Zillow shares plunge on report

By Drew DeSilver
Seattle Times business reporter

Shares of Seattle-based Zillow plunged in after-hours trading Monday, after the real-estate data company said fourth-quarter results would fall short of Wall Street expectations.

Zillow shares fell as low as $25.79 after reporting its quarterly results, although the stock later recovered somewhat and finished around $26.73, more than $7.60 below its regular-session close.

The shares ended Monday’s regular trading at $34.37, down $1.91 or 5.3 percent; volume was nearly three times the average of the past three months. The company reported earnings after the close.

The company said it expected fourth-quarter revenue to be between $30 million and $31 million, below the average analyst estimate of $32.4 million. Adjusted operating earnings, a nonstandard measure, was expected to come in around $3 million to $3.5 million; analysts had on average predicted about $5.6 million.

The downbeat forecast overshadowed Zillow’s third-quarter results, which exceeded estimates, and showed how sensitive the stock’s value is to changing perceptions of the company’s growth prospects.

At Monday’s closing price, Zillow was still trading at more than 100 times this year’s estimated profit and around 50 times next year’s estimated profit.

For the third quarter, Zillow reported a net profit of $2.3 million, or 7 cents per diluted share, on revenue of $31.9 million; analysts had expected profit of a penny a share and $31.4 million in revenue. The company lost $570,000 in the same period last year.

Revenue was 67.5 percent above the third quarter of 2011. Over the first nine months of the year, Zillow has earned $5.4 million profit on revenue of $82.5 million.

Nearly three-quarters of Zillow’s revenue came from its “marketplace” segment, which consists largely of ads from real-estate agents targeted by Zip code. That segment has become the main driver of Zillow’s business, doubling over the past 12 months; at quarter-end the company had 26,703 agent subscribers. (The rest of Zillow’s revenue, about $8.3 million in the third quarter, comes from display ads.)

For the first time, Zillow disclosed per-subscriber revenue data, following a request from the Securities and Exchange Commission that it do so. Average monthly revenue per subscriber was $270 in the third quarter, up from $263 last quarter and $242 in the third quarter of 2011.

Zillow said its Web and mobile sites had an average of 36.1 million monthly unique users in the quarter, versus 33.5 million in the second quarter

The company also said Monday it had agreed to buy Mortech, a mortgage software and services company, for $12 million in cash and 150,000 shares of restricted stock. At Monday’s closing price, that would put the total price at nearly $17.2 million.

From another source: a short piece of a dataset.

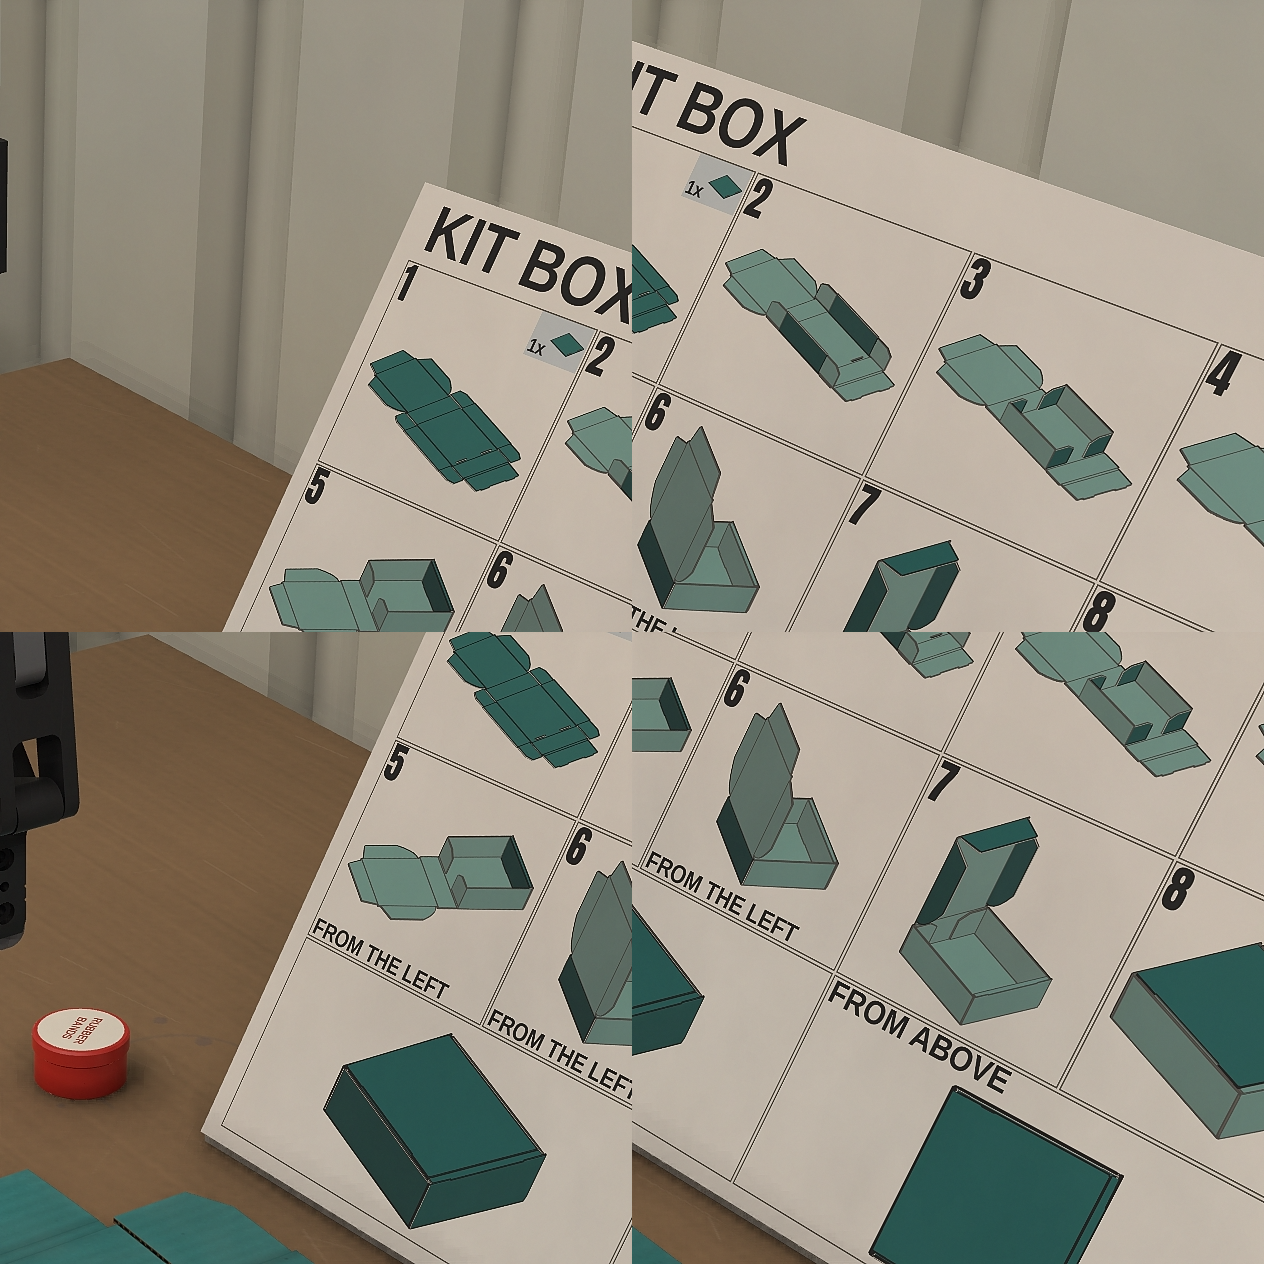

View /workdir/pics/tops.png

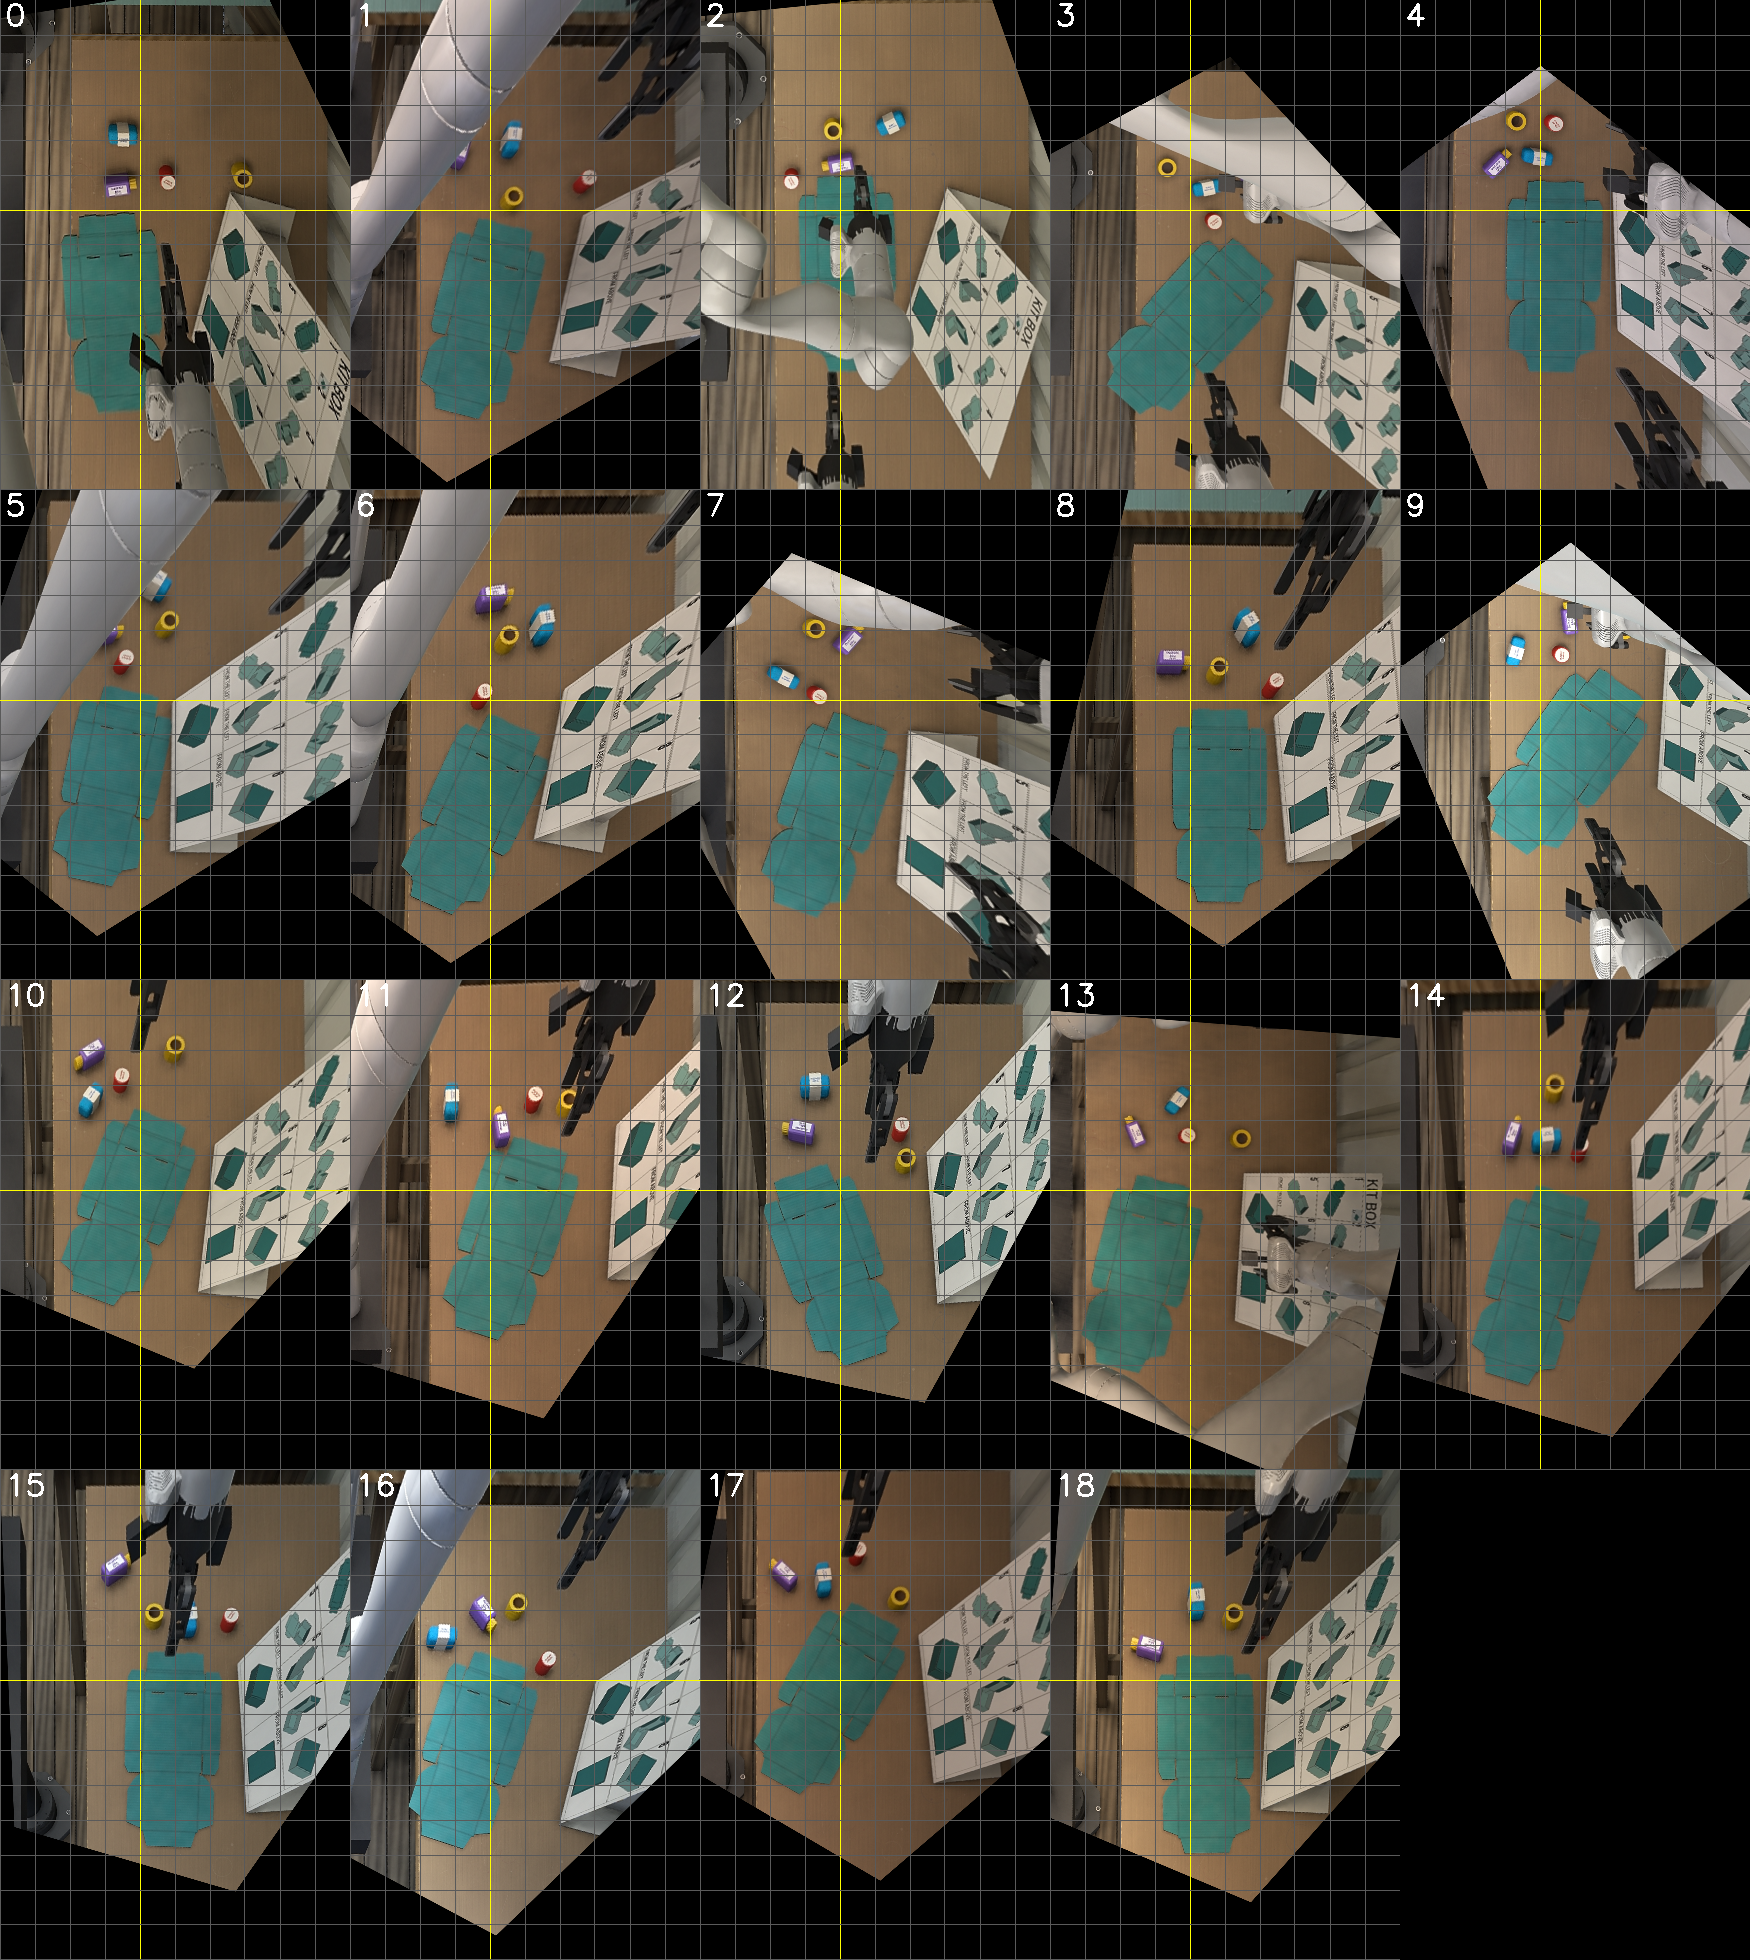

Michael Graham, who follows Zillow for Canaccord Genuity, said the company’s core business remained strong, though he cut his price target on the stock to $45 from $50.

“We believe management is trading short-term profits for a stronger long-term competitive position against a very large market opportunity,” Graham wrote in a note to clients. “There is a sizable group of investors that view Zillow as a high-quality player in a large end-market and ... will view this downward move in the stock as a good entry point.”